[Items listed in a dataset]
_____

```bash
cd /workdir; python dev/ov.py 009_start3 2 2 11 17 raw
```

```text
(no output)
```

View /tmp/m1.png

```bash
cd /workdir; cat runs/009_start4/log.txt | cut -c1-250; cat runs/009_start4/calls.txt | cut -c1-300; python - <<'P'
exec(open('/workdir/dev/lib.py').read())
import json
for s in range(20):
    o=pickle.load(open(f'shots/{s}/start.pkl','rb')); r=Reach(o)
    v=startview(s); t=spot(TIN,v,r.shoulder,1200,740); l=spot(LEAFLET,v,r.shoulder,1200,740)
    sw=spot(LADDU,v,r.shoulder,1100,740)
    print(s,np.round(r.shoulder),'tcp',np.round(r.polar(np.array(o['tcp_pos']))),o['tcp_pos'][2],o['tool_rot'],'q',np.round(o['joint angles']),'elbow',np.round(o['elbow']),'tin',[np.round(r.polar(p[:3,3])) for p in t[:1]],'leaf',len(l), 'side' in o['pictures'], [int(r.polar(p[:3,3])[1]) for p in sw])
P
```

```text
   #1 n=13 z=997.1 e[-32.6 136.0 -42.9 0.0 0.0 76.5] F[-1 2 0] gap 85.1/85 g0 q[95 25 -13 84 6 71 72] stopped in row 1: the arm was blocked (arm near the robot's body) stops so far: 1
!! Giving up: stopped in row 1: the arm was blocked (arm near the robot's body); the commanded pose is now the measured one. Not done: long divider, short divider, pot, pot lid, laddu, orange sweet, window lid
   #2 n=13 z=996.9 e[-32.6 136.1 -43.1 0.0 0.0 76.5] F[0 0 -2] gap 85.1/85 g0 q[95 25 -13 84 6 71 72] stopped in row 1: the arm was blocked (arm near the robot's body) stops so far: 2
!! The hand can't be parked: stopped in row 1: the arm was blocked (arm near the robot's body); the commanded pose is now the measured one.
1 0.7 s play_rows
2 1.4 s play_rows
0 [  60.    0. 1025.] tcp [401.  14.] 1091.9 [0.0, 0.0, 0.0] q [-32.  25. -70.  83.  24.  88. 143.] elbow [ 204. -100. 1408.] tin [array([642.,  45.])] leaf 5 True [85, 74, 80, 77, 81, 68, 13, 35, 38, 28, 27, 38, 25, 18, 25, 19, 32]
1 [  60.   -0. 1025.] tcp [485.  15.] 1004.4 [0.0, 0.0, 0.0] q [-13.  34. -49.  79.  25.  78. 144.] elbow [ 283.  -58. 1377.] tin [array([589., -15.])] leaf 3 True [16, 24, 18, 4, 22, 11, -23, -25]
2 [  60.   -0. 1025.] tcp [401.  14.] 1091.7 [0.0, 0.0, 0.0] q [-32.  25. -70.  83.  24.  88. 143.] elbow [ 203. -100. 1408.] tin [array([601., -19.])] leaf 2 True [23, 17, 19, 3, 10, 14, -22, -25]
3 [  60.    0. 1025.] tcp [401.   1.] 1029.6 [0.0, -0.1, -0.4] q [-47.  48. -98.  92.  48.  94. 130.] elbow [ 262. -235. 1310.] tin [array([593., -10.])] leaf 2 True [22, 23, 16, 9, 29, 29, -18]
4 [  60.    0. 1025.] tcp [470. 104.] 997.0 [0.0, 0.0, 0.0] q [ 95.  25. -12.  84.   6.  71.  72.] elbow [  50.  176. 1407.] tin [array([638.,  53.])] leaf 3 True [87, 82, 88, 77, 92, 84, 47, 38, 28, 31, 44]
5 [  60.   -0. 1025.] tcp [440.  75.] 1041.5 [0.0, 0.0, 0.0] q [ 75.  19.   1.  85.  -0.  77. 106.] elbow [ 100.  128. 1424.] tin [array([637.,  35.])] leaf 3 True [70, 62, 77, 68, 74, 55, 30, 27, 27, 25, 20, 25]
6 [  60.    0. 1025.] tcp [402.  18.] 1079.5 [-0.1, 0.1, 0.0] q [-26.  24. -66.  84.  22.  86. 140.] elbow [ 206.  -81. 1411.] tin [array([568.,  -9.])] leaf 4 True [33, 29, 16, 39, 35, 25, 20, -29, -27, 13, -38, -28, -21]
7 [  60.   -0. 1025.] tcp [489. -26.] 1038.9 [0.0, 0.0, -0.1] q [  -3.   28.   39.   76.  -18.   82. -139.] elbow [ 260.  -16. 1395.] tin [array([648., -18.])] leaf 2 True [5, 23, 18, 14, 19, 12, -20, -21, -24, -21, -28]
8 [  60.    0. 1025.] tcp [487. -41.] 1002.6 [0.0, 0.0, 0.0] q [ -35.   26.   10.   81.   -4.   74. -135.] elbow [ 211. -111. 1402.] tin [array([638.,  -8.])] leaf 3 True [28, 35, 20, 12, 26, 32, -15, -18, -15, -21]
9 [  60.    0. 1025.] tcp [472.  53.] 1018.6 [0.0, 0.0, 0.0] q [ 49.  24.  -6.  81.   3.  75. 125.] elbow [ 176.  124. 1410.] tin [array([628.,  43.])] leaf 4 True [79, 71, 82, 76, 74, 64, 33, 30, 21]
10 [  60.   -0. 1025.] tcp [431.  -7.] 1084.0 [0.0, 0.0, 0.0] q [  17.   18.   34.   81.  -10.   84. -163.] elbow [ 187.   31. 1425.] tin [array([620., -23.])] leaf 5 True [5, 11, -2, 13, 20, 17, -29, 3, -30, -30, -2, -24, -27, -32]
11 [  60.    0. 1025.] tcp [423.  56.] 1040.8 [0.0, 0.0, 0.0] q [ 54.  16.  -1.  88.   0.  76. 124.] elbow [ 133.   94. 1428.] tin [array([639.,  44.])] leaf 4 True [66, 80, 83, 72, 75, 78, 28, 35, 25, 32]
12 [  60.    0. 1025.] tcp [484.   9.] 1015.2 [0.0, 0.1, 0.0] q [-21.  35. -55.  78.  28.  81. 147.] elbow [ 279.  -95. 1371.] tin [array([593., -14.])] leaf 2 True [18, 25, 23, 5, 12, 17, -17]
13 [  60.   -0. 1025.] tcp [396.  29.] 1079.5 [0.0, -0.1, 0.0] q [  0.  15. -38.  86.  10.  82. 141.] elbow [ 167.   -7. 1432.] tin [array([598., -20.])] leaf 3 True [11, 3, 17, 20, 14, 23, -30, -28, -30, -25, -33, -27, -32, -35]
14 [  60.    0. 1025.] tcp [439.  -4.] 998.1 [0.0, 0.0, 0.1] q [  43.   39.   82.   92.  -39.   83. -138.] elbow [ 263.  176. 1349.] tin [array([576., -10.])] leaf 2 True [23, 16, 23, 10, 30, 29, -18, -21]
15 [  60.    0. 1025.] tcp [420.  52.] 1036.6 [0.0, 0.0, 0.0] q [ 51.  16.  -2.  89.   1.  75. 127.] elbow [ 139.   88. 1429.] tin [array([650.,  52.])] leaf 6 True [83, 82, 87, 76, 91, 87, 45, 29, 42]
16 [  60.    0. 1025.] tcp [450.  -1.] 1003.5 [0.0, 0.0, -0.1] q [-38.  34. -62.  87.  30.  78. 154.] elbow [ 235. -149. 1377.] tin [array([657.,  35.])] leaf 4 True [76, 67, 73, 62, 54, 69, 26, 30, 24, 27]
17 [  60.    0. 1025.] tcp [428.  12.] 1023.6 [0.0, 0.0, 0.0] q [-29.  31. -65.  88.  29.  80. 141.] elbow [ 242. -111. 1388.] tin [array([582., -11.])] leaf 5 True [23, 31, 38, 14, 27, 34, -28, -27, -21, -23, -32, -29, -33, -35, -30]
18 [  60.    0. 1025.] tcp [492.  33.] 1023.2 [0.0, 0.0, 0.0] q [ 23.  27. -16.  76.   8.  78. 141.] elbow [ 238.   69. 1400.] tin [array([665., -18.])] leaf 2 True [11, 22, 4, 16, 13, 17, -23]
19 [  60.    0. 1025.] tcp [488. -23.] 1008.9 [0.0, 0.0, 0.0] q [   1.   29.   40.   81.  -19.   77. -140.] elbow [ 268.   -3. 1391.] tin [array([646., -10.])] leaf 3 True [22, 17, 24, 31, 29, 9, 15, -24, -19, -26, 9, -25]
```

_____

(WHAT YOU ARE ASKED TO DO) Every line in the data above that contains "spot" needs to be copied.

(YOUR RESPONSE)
    v=startview(s); t=spot(TIN,v,r.shoulder,1200,740); l=spot(LEAFLET,v,r.shoulder,1200,740)
    sw=spot(LADDU,v,r.shoulder,1100,740)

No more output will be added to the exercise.